Thoughts on William Gibson’s Pattern Recognition


If you couldn’t tell, I’ve been trying hard to get a post out every Wednesday. I also haven’t done any book reviews in a long, long time. This is because I’ve been trying to keep everything organized on goodreads, so when I finish a book I write a quick review and give it a rating there.

This week I drew a blank for a post. I recently finished William Gibson’s Pattern Recognition, so it seemed fitting to say a few words about it here. To set the stage, here’s a quick plot synopsis. A girl named Cayce has the skill to identify logos that will succeed in advertising.

You should think of this as a speculative fiction thing and not an intuition she has developed through years of practice. For instance, her parents discovered it when she was a child and had a violent nauseous reaction to some particularly bad logos. Now she consults with firms as a freelancer. She has the ability to “recognize patterns” in culture.

Anyway, a mysterious collection of short video clips keeps getting found on the internet and a cult following happens. No one knows where they came from, how people are finding them, or who is making them. A key point is that they are universally appealing and moving works of art.

These video clips lead us to one of the major themes of the book. If we abstract the video clips, this gives us the major thematic questions: In a digital age, bombarded by information, how can we know who is creating what we see/read? Is it part of a larger set of data and being selectively skewed to bias us? How do we know where to go to get “real” information?

Cayce is approached by an ad agency to investigate who is producing the video footage. This adds to those earlier questions, because where some people see untarnished art, other people see an opportunity to skew and manipulate using it. If that ad agency succeeds, can we ever tell? I think this is an important and difficult question for our time (and note that he published the book in 2003 before internet tailored advertising was “a thing”).

Overall, I found the premise of Cayce’s skill and the spot on cultural commentary to be the high point of the book. It kept me interested and brought to the forefront of my thoughts important questions. Let’s move on to the points I didn’t like as much.
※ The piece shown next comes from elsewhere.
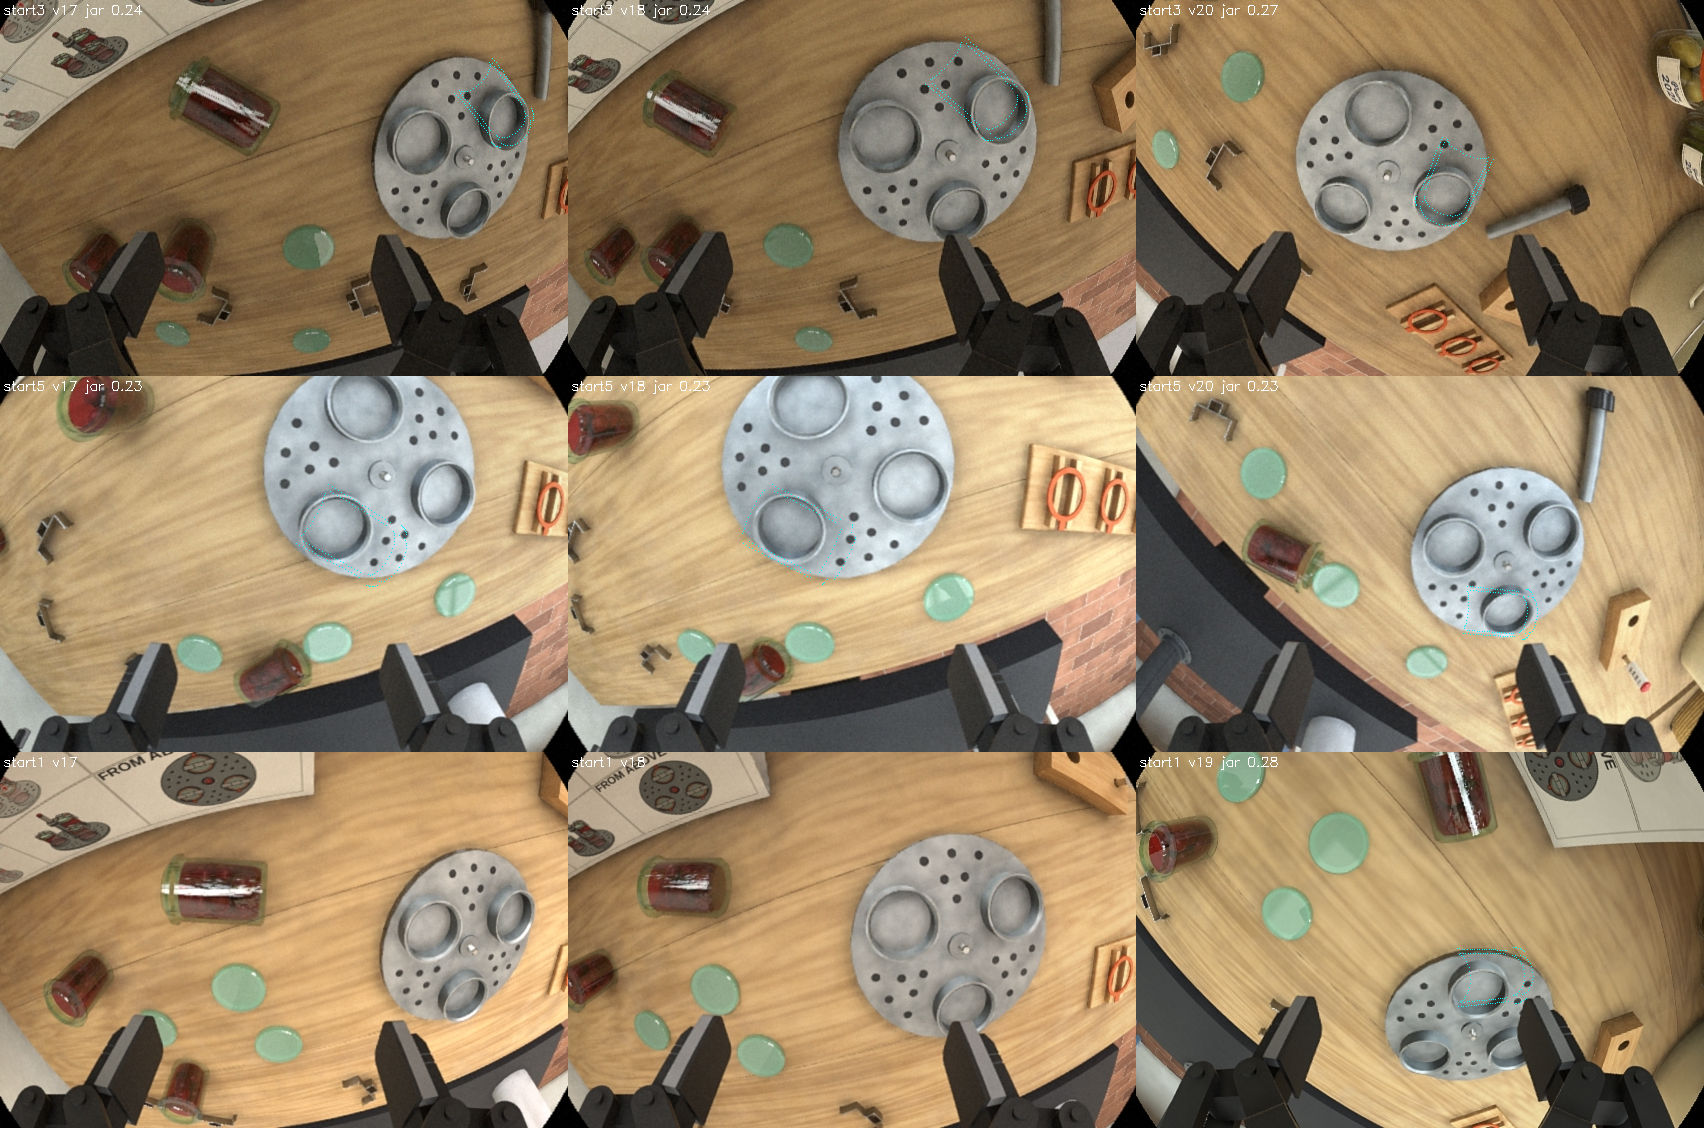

At first, I found the style of the book to be clever, fast-paced, and ultra-modern. Gibson uses the present tense, and he “evolves” the language to drop the subject of the sentence when understood. This fun style didn’t stay fun for long. It turned choppy and grating. I assume the intent was to create a sense of fast-paced, forward motion, but in the long run it did the opposite.

Somewhere along the way, the plot turned to a huge Pynchonesque ultra-conspiracy as Cayce uncovered more and more information. I’ll admit that it plays in with the theme that we never know who is controlling our media, but overall it wasn’t convincing.

It works in Pynchon, because his style is so complex and intense that it plays into the mindset of uncovering the conspiracy. As I pointed out already, Gibson’s style is the opposite. It is simplistic to the point of creating sentence fragments.

By the end of the book, I had to will myself to read it. The style plus the conspiracy plot points made it a slog. Overall, I enjoyed it and gave it a 4/5 on goodreads. It is inventive and original and raises lots of important questions. But I have to recommend it with reservation (I’ll probably do a top 5 books I read this year with my real recommendations).